Se echaron a reír a la vez. Cuando la señorita Vesper desataba su alegría, disfrutaba tanto de ella que verla era todo un placer. Al acabar de comer ya se habían hecho buenas amigas y habían intercambiado gran cantidad de información personal. Mildred Vesper parecía ser una joven de talante satisfecho. Tenía hermanos y hermanas a los que quería y que se encontraban repartidos por Inglaterra en busca de una vida propia. En raras ocasiones se veían, aunque para ella eso era algo completamente natural. En cuanto a la señorita Barfoot, el respeto que le profesaba parecía no tener límites.

—Hizo de mí lo que nadie más podría haber hecho. Cuando la conocí, hace tres años, yo era una boba. Me sentía maltratada porque tenía que trabajar por casi nada y vivía totalmente sola. Ahora debería avergonzarme al ver lo que se les viene encima a miles de chicas.

—¿Aprecia usted a la señorita Nunn? —preguntó Monica.

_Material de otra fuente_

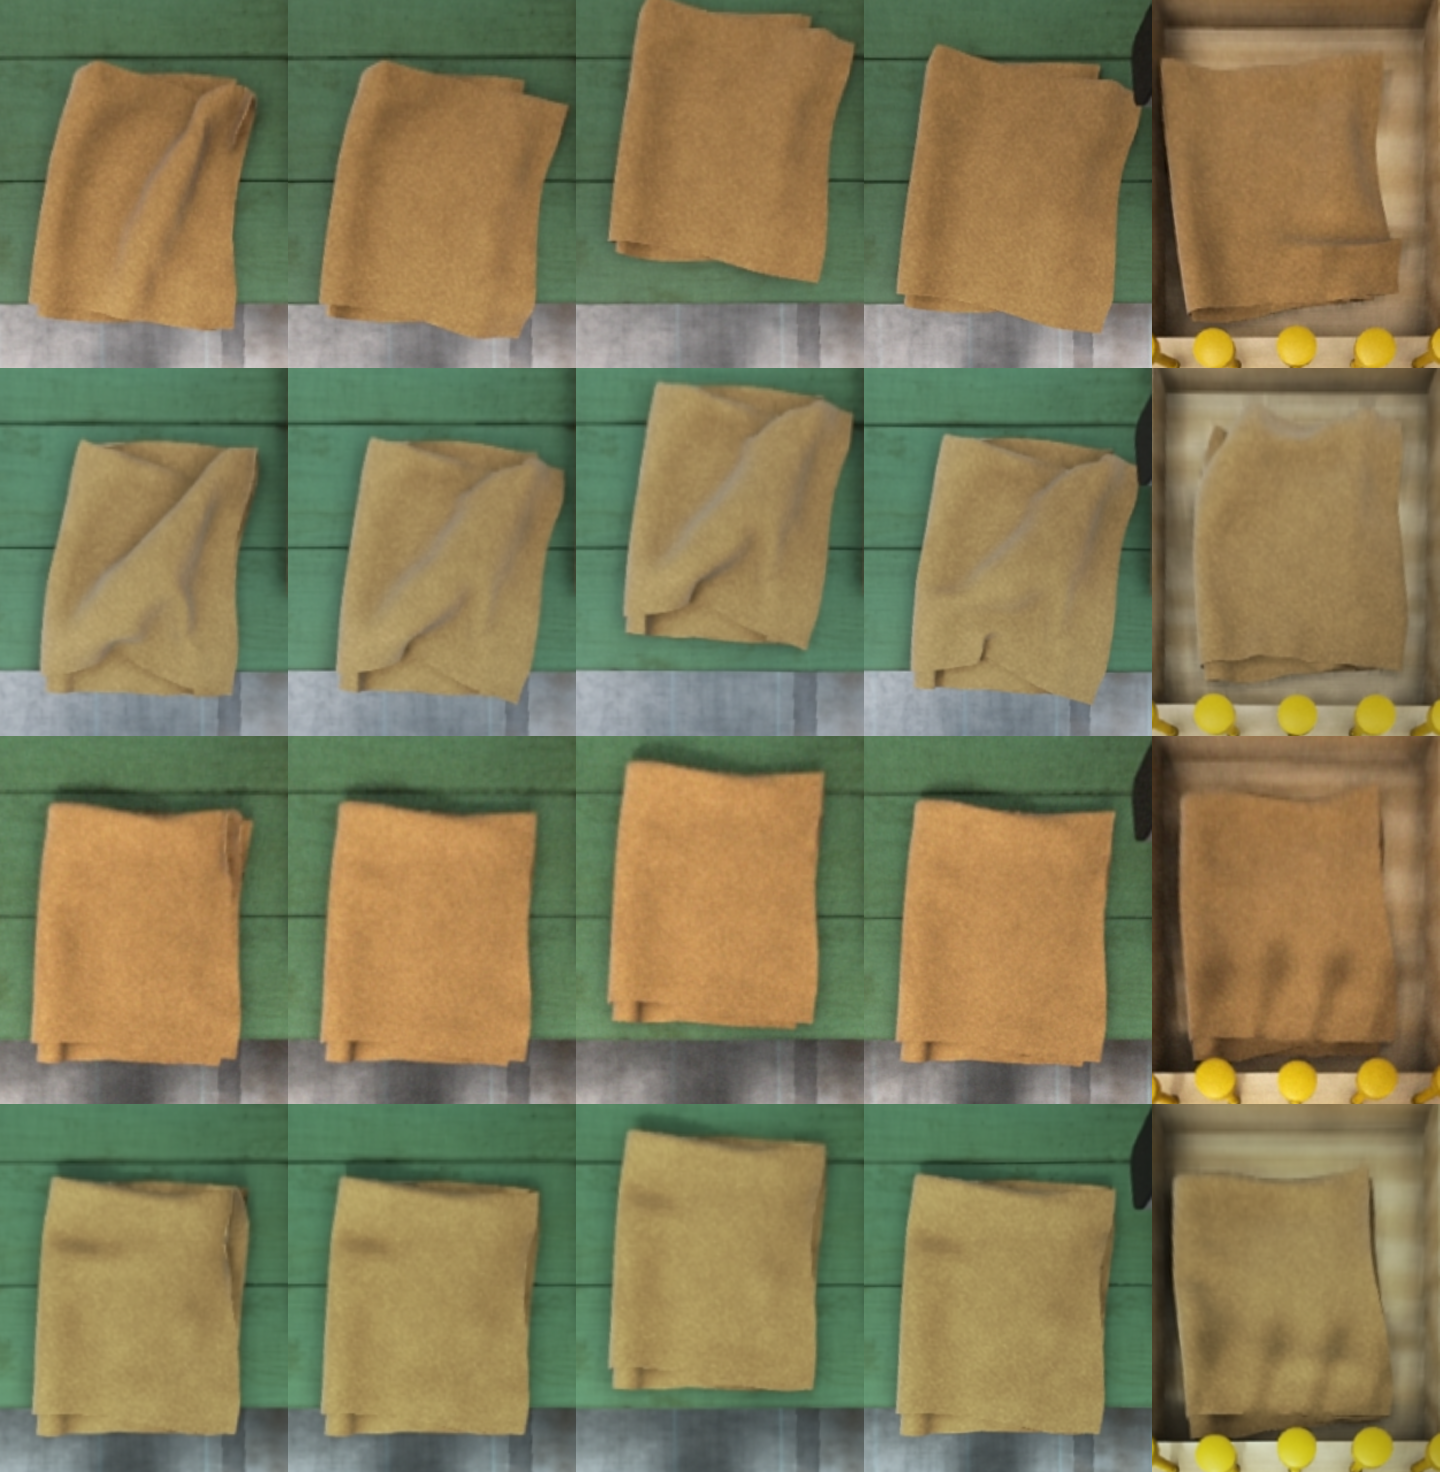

—No tanto como a la señorita Barfoot, aunque la tengo en mucha consideración. Su celo la hace un poco exagerada a veces, aunque de hecho el celo es muy espléndido. Yo carezco de él, al menos de esa forma.

—Quiere usted decir…

—Quiero decir que siento un vergonzoso placer cuando me entero de que una chica se va a casar. Sin duda es una debilidad. Quizá consiga erradicarla a medida que me haga mayor. Pero ¿sabe usted?, casi sospecho que la señorita Barfoot tampoco se libra de tal debilidad.

Monica se echó a reír y cambió de tema. Estaba de buen humor. La visión que su compañera tenía de la vida ya estaba teniendo algún efecto sobre ella. Pensaba en las cosas y en la gente con mayor ligereza y se sentía mucho menos dispuesta a compadecerse de sí misma.